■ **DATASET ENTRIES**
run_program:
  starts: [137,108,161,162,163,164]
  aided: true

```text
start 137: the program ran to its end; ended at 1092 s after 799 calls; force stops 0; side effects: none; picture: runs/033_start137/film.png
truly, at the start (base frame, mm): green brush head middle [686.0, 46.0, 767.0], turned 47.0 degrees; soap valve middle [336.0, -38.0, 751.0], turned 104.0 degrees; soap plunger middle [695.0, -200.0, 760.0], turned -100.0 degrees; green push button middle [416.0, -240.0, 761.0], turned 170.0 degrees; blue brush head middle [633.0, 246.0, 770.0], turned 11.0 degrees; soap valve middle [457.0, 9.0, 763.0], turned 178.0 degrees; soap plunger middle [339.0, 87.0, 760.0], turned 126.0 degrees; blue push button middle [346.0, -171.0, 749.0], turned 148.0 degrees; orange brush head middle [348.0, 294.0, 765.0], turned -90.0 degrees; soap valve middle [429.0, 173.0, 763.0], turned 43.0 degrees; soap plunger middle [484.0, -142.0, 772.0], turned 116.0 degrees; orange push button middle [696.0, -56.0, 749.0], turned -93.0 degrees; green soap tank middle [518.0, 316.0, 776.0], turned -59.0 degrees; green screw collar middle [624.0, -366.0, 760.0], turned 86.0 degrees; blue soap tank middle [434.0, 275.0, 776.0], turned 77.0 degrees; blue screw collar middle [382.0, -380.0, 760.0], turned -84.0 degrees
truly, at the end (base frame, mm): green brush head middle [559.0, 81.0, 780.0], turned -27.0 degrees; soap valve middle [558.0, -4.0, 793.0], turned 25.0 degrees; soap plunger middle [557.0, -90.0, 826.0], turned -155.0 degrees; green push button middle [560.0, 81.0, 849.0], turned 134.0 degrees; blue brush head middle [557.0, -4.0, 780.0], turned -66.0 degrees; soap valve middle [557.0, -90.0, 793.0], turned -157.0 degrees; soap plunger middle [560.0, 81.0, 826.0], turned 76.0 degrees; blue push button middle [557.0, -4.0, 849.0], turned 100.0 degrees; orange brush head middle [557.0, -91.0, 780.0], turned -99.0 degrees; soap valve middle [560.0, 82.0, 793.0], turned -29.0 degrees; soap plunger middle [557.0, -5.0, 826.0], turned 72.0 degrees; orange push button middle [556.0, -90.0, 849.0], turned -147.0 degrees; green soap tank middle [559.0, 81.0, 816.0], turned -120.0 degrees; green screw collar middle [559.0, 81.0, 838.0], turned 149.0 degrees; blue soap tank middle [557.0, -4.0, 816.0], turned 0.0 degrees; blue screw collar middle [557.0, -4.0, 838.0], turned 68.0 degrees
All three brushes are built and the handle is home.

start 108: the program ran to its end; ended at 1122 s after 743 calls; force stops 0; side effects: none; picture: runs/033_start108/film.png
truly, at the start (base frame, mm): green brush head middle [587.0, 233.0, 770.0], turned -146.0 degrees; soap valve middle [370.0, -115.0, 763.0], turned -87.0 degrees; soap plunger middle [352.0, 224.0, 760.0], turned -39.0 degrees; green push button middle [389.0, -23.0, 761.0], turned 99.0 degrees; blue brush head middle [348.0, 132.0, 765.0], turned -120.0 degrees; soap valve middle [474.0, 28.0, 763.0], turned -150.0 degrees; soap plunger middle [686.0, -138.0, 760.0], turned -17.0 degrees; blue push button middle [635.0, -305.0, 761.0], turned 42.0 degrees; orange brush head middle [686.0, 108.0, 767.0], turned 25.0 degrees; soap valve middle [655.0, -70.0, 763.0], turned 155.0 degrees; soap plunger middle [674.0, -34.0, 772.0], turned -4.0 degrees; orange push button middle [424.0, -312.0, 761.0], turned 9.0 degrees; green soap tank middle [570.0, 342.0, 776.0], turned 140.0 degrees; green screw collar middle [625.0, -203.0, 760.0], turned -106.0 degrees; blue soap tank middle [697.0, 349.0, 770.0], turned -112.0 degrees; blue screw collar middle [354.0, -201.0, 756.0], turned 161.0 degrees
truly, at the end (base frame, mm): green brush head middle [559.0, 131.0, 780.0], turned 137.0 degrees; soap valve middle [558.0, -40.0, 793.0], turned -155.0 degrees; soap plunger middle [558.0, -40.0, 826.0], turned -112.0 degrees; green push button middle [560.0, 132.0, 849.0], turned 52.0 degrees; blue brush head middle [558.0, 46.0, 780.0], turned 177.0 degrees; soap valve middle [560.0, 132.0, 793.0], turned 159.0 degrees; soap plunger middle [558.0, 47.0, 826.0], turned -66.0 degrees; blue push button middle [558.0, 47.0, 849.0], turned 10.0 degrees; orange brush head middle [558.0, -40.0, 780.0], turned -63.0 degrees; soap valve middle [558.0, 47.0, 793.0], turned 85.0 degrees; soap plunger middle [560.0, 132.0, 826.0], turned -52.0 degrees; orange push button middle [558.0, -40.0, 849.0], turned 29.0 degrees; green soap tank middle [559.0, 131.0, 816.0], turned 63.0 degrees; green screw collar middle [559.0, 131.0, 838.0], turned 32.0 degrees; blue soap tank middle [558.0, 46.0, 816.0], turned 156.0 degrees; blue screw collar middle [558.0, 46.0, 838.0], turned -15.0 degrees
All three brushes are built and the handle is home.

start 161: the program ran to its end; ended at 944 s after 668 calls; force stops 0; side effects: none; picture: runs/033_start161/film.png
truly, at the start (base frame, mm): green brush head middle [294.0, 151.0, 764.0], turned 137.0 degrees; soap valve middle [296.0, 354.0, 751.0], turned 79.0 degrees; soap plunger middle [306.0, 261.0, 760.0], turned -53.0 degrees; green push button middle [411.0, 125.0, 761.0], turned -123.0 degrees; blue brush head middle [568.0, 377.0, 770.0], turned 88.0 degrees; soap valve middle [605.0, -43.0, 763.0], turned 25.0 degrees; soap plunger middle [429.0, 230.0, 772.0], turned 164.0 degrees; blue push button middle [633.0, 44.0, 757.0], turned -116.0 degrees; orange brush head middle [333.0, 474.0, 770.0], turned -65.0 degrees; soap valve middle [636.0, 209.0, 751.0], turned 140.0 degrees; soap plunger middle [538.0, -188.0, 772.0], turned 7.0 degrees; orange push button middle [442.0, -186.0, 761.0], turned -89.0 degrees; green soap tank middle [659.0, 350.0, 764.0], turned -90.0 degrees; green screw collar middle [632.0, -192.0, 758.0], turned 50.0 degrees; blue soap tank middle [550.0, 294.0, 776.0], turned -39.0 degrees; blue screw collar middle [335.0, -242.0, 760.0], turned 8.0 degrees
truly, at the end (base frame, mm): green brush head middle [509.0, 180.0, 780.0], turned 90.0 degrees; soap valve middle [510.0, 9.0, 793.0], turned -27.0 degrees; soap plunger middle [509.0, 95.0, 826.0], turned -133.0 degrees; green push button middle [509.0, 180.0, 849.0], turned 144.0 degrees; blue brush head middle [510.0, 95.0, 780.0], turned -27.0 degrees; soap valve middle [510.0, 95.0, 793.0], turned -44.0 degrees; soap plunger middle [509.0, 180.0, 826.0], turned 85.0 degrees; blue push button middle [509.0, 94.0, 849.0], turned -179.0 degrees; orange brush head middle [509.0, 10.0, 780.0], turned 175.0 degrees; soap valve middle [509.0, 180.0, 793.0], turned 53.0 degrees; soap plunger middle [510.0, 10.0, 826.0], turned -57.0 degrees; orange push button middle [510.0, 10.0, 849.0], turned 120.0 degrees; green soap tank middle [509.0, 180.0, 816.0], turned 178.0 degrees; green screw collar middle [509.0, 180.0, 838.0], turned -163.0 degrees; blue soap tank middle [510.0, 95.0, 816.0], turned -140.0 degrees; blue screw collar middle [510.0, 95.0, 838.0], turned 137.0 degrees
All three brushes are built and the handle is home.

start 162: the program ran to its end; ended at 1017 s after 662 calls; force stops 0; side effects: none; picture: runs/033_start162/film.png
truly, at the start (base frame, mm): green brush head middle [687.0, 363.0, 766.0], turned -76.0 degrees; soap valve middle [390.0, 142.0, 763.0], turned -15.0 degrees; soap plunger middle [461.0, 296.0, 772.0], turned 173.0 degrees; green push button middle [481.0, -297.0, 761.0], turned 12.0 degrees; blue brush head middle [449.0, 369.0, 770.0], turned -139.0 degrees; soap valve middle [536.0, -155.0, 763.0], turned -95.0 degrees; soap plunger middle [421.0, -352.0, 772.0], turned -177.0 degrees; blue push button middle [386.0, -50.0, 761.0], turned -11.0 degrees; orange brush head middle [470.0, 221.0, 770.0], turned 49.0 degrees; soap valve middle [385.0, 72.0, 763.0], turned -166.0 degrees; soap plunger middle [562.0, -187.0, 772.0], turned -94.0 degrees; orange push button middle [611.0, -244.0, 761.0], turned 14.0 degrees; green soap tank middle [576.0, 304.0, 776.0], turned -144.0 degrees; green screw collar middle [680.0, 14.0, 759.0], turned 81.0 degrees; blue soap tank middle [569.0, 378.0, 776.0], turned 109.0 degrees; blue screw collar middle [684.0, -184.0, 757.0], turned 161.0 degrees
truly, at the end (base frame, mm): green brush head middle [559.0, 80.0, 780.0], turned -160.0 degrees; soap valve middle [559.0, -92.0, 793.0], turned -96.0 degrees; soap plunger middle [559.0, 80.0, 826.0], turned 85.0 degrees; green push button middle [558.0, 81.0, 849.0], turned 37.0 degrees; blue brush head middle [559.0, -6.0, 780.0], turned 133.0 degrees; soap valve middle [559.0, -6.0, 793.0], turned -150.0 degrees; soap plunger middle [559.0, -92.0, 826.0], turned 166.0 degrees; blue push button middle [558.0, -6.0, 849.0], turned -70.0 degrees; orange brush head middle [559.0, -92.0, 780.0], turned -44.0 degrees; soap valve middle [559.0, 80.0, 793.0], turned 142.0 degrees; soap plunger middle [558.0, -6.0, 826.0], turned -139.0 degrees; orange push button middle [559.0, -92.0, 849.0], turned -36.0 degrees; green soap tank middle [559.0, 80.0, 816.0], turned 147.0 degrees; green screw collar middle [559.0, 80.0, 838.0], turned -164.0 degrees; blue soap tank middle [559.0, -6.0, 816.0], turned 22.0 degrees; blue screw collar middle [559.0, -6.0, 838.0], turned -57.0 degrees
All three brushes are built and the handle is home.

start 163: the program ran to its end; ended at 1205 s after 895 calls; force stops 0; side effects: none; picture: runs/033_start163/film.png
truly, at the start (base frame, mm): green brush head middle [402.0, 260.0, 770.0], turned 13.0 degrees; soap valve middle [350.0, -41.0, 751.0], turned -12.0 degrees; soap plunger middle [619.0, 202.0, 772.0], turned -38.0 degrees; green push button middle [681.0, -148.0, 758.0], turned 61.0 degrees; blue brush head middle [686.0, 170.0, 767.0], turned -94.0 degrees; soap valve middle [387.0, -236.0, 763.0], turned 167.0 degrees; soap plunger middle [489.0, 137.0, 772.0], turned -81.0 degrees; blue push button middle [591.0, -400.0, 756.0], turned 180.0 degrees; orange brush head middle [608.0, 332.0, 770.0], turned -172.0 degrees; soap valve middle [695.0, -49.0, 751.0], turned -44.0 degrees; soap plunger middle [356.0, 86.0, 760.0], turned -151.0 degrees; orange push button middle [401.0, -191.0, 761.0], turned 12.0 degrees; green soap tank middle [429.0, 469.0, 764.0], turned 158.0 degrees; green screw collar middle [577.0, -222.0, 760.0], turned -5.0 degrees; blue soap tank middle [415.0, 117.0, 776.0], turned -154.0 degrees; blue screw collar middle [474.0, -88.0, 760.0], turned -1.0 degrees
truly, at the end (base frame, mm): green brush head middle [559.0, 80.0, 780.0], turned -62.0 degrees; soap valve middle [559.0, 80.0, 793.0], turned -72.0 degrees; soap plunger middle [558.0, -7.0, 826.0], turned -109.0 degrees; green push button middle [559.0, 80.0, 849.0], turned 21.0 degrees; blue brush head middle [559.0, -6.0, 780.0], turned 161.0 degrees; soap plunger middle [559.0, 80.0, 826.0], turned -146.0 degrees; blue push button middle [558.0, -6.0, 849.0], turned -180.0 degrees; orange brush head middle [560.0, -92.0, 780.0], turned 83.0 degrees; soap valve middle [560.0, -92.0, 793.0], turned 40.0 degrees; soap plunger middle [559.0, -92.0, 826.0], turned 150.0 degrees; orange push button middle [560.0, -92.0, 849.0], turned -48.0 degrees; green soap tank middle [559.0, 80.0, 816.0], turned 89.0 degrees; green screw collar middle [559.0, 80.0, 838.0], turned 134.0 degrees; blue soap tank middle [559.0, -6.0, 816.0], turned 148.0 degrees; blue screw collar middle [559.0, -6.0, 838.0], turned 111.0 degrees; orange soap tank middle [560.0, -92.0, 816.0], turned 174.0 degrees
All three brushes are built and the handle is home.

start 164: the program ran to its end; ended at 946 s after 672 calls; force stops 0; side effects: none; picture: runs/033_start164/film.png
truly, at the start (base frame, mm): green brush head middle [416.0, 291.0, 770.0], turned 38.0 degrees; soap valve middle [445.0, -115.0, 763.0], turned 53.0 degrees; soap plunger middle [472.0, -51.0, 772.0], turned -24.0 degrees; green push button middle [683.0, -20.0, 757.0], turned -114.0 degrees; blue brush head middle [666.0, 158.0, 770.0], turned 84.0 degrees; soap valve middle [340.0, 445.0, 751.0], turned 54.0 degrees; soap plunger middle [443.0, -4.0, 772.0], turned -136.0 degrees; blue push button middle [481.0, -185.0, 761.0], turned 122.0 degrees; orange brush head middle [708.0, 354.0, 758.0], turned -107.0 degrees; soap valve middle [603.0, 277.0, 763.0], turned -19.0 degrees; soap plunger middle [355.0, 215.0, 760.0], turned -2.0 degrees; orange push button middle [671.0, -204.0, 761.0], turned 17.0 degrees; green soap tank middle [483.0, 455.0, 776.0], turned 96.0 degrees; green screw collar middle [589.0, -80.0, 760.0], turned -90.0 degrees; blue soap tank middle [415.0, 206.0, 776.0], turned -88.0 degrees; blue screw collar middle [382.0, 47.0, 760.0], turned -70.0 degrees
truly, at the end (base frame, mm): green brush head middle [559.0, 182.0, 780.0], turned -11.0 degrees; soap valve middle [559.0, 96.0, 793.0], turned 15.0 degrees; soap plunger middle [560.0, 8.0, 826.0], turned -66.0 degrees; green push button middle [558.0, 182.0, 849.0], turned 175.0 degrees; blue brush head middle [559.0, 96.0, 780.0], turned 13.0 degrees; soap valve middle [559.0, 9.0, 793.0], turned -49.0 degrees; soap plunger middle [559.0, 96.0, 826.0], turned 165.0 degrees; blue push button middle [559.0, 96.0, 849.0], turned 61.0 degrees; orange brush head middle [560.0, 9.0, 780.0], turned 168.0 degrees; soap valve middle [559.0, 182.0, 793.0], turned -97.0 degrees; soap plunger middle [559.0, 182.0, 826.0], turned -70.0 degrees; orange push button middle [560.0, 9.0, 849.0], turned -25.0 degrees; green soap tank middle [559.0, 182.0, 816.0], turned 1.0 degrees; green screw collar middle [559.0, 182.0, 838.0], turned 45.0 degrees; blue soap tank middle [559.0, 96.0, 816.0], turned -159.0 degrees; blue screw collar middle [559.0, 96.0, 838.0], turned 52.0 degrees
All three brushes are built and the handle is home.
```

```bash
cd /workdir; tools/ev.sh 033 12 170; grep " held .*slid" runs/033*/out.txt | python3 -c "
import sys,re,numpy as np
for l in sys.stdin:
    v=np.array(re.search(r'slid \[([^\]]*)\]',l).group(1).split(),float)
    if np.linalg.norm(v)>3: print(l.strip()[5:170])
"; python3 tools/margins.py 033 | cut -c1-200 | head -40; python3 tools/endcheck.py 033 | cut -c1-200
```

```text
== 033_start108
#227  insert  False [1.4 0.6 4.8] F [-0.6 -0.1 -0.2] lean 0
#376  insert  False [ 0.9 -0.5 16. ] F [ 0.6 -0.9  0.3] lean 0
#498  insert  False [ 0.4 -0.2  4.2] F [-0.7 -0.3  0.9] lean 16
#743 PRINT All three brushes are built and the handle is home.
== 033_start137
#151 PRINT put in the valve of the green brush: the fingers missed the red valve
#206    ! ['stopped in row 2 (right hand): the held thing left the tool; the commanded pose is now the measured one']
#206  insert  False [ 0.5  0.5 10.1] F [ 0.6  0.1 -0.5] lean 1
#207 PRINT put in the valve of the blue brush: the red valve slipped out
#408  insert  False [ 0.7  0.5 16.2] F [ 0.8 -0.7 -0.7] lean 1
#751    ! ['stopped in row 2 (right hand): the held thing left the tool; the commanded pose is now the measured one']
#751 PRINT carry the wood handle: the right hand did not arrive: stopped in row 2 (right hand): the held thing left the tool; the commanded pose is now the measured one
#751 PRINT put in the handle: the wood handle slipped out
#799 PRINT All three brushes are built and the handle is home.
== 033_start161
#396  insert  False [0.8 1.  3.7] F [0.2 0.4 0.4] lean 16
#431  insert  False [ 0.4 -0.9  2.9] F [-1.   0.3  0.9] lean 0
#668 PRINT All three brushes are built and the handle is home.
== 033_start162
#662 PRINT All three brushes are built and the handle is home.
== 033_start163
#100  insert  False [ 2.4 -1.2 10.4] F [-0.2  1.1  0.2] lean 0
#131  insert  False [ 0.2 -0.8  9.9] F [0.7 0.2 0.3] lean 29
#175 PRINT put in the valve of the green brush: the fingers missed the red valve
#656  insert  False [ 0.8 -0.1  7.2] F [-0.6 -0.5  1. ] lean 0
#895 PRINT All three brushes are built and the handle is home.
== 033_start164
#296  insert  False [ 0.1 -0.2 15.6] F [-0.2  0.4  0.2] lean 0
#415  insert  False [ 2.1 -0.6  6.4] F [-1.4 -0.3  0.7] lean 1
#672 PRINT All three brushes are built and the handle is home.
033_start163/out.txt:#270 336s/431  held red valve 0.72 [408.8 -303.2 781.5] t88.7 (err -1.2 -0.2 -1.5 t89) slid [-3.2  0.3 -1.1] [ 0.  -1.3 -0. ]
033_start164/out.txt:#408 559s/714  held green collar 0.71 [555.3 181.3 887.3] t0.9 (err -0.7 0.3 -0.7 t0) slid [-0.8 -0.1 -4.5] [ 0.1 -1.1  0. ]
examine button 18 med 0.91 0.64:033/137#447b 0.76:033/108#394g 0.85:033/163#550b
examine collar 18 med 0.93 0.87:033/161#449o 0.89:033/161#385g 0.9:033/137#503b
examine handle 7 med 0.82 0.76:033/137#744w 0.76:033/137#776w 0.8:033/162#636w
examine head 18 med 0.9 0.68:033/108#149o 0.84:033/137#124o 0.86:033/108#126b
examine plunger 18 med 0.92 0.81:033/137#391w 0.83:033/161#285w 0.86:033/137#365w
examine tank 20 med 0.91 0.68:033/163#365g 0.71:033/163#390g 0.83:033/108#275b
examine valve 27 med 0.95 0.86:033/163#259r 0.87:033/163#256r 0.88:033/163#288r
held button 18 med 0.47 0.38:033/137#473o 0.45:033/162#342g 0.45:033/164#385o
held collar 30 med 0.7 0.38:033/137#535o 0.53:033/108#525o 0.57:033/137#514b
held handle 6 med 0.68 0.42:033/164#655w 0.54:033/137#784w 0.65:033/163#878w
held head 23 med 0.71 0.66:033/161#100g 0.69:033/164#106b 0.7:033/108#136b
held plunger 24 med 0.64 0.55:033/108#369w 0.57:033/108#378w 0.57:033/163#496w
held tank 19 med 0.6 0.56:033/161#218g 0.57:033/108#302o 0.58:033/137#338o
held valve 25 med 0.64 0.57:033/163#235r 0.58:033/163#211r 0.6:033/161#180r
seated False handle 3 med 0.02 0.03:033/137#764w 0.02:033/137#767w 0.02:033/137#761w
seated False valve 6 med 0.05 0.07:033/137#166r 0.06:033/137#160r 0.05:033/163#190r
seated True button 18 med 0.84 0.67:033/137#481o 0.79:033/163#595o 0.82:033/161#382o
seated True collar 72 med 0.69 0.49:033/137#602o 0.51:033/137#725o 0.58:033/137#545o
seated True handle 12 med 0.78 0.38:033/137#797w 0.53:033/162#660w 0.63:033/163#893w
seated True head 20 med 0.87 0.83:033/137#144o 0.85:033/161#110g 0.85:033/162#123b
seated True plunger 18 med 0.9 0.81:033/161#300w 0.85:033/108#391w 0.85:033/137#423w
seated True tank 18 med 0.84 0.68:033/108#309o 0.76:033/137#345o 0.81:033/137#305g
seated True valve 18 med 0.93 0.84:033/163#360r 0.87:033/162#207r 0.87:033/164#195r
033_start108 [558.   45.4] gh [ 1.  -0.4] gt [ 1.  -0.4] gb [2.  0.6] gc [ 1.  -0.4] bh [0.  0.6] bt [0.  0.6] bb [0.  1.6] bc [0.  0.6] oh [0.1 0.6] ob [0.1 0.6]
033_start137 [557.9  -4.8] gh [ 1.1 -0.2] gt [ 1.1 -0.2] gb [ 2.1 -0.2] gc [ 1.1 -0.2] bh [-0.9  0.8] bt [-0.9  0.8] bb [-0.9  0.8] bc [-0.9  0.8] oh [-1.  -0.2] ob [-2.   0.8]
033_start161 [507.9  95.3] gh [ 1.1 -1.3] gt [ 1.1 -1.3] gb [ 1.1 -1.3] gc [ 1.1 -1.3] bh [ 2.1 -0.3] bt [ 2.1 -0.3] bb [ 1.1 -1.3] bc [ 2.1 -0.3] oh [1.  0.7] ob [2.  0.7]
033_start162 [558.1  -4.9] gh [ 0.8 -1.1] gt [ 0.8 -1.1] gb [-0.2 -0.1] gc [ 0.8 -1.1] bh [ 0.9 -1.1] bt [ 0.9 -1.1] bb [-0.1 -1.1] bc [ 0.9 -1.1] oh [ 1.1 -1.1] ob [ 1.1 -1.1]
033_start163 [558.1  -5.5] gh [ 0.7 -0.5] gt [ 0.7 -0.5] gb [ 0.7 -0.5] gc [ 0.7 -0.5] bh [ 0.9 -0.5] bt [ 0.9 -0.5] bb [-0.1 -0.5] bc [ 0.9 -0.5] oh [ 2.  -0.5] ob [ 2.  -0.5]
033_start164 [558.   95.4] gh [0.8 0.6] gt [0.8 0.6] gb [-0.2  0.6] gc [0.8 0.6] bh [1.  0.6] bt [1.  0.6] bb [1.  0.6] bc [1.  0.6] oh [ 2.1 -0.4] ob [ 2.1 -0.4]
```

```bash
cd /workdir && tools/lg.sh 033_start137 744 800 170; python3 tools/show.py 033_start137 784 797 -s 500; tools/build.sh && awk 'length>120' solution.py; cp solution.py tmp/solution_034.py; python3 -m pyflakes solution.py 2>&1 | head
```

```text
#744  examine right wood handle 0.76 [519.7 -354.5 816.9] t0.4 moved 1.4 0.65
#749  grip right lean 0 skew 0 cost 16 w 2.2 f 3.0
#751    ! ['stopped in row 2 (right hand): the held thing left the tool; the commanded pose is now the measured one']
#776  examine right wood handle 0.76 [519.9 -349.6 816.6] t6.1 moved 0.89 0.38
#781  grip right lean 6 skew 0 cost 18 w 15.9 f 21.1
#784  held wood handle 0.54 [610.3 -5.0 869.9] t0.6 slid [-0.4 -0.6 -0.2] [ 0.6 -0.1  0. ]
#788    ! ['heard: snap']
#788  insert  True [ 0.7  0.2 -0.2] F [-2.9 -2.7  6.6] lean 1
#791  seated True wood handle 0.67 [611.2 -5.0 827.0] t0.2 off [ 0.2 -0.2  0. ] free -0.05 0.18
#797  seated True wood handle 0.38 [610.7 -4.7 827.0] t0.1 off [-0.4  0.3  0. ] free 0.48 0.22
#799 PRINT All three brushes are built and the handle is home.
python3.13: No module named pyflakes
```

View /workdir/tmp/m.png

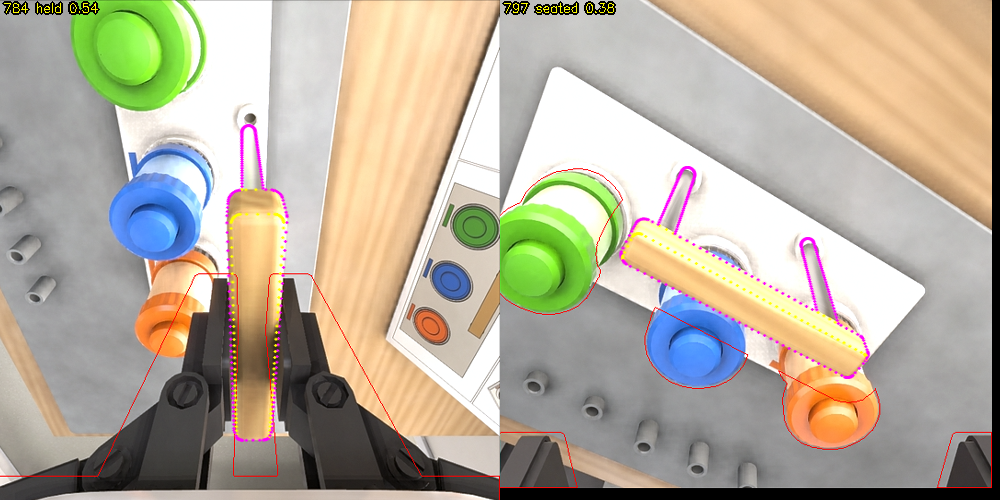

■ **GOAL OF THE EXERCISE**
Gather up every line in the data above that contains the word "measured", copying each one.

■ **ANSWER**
#206    ! ['stopped in row 2 (right hand): the held thing left the tool; the commanded pose is now the measured one']
#751    ! ['stopped in row 2 (right hand): the held thing left the tool; the commanded pose is now the measured one']
#751 PRINT carry the wood handle: the right hand did not arrive: stopped in row 2 (right hand): the held thing left the tool; the commanded pose is now the measured one
#751    ! ['stopped in row 2 (right hand): the held thing left the tool; the commanded pose is now the measured one']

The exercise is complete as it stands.